Precisely because of this important factor, very often no attention was paid to a young couple’s religion, even if they belonged to different rites. Thus, Yarema Vyshnevetsky married the Polish woman Grizelda Zamojska in order to expand his circle of contacts and influences. His wife reinforced what she thought of as her husband’s “aspiration” to become a “genuine Pole.” She also “led” a whole army of Jesuits and Polish priests to the Lubni region, who became active in the local Ukrainian milieu.
Wealthy widows undertook similar missions. Living in a society with a high degree of conflict and bias toward women, they often embarked on a second marriage. Their intended husbands were representatives of various nobiliary ranks, most often young men for whom Ukrainian lands and rich widows were El Dorados, allowing them entry into a circle of distinguished and wealthy people and an opportunity to consolidate their place in this life. Thus, young noblemen found themselves under the complete control of their wives, who were quite often much older than their husbands, and if the wives were Catholic, they would influence their new husbands to convert to Roman Catholicism. Thus, widows can also be considered a factor of propaganda and dissemination of Polish culture and the Catholic religion.
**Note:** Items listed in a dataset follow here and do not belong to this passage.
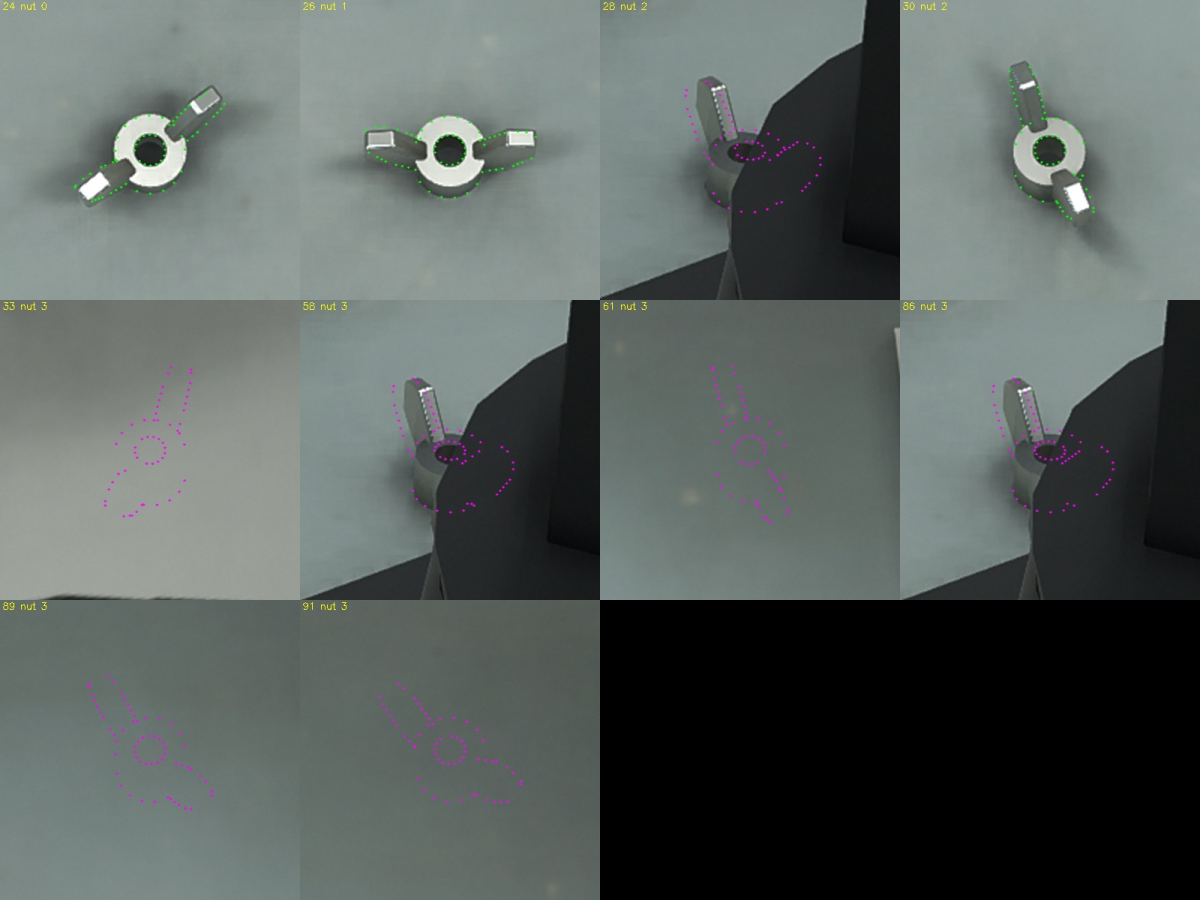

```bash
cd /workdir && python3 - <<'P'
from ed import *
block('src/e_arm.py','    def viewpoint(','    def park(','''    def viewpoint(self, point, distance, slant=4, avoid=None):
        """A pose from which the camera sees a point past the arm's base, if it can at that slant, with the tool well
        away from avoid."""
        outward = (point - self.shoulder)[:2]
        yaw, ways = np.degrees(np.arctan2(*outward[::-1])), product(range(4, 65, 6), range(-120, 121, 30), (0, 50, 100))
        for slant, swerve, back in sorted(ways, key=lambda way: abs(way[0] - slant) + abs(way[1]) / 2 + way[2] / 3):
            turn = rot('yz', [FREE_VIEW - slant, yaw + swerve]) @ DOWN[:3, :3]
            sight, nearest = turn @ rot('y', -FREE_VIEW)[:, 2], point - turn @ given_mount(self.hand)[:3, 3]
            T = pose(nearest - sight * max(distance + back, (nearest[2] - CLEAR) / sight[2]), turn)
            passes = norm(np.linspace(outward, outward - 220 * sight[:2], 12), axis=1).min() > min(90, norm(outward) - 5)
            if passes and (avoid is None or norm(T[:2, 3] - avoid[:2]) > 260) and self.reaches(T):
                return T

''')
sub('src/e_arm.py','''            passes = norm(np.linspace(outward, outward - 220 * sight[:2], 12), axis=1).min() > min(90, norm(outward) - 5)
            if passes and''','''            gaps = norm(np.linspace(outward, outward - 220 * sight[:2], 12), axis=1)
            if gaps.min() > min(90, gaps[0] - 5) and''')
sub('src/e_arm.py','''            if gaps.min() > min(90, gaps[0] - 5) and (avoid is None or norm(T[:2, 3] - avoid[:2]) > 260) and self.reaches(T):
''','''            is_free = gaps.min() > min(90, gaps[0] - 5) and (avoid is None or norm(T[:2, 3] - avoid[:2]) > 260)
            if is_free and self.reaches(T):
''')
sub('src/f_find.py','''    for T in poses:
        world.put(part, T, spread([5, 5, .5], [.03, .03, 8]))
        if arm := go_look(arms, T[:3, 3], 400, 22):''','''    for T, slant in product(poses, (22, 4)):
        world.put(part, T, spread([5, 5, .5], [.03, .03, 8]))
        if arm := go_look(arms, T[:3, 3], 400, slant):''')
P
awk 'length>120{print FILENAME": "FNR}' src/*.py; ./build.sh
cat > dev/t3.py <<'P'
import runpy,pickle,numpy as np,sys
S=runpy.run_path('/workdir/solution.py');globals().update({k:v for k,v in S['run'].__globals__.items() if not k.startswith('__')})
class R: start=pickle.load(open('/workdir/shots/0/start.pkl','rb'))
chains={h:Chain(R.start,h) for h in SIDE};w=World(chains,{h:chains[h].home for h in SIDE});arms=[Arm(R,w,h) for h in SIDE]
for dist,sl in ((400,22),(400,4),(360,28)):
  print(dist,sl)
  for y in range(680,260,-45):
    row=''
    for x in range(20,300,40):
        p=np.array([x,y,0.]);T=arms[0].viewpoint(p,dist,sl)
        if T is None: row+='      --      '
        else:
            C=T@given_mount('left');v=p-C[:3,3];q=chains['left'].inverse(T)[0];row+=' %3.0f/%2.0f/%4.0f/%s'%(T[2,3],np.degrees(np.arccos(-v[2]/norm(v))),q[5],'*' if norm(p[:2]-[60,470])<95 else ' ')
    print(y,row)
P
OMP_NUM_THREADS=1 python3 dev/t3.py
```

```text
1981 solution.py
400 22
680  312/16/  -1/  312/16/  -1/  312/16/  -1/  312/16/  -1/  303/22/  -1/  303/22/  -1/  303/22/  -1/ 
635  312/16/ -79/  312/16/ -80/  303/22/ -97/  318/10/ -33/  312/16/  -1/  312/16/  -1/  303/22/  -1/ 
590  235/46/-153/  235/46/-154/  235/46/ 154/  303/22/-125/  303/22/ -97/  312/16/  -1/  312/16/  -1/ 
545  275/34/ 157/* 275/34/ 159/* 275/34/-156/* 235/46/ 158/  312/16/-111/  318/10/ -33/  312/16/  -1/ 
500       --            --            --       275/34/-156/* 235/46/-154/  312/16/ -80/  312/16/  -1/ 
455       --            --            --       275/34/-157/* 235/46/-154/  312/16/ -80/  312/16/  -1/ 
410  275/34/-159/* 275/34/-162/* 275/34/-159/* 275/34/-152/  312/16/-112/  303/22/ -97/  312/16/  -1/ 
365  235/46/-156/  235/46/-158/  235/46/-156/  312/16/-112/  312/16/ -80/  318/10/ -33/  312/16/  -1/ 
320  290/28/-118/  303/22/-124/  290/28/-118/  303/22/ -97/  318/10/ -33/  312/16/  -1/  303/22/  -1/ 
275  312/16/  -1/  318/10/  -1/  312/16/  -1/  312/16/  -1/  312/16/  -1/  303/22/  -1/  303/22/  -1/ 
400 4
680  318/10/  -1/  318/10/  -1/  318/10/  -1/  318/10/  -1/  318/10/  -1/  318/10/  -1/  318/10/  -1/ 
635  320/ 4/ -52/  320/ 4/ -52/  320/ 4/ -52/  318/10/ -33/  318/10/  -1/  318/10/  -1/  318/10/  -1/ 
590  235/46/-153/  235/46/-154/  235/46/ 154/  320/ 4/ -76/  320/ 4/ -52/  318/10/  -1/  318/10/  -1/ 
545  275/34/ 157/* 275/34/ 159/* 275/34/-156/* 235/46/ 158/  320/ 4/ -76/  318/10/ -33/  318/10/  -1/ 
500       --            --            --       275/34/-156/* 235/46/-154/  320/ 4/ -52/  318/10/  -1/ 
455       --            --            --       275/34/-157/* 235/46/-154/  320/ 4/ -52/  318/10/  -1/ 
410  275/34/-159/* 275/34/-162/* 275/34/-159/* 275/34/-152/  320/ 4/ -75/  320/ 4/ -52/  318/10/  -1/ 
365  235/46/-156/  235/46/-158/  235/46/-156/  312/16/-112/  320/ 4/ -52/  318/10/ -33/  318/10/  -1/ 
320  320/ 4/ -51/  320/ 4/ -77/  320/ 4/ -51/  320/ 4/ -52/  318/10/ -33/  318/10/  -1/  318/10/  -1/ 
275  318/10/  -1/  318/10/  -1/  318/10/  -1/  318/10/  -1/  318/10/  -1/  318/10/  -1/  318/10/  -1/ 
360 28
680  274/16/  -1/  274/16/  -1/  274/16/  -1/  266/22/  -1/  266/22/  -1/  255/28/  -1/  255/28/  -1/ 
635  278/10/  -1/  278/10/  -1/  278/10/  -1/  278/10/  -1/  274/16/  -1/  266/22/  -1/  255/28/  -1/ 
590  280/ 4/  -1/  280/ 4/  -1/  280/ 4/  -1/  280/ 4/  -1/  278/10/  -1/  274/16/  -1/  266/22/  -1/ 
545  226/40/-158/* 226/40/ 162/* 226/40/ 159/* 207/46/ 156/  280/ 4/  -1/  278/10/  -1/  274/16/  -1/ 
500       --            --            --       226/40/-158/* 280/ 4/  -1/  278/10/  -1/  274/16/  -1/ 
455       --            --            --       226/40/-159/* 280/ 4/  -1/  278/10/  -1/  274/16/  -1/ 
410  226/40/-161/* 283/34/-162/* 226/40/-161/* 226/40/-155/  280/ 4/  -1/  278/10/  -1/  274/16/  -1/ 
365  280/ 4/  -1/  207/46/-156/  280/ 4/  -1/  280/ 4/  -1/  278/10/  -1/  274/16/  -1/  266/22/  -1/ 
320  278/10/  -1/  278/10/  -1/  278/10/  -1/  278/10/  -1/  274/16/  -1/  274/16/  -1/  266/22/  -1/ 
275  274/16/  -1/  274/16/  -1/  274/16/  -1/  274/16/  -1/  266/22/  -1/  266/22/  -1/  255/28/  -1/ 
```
Considering all of the above-mentioned factors of the exploitation of religion for personal interests for the purposes of enrichment, consolidating social status, and obtaining privileges, it may be supposed that such an extraordinarily important, at first glance, question as religion, had no importance in the 16 th and 17th centuries among the different strata of Ukrainian society, even among the defenders of Orthodoxy and Ukrainians - the Cossacks.
If one factors in the following, there are ample grounds to assert this fact. First, the lifestyle of the Zaporozhian Cossacks was well known: in turbulent times they warred with the Poles, Tatars, or Turks; in peacetime, they indulged in loose living, which included the nearly constant use of alcohol (of course, it would be absurd to accuse all those knights of the steppe of such abuses, but there’s no denying this fact).
Second, the Cossacks, who were the first and primary defenders of their people’s faith, did not uphold many canonical rites and dogmas of the Orthodox Church, including fasting periods. In view of their lifestyle and arbitrary attitude to religion, how can one consider the Cossacks “ideal” Christians? Why, then, should one criticize the nobility for its attitude to the faith of its own people if the very representatives of this ethnos, who came from its very heart, did that? In light of this, one may ask: what is religion? Is it the world view of a large group of people or a well-camouflaged slogan with which concrete individuals hide their own interests and aspirations? This is a question that will be pondered forever.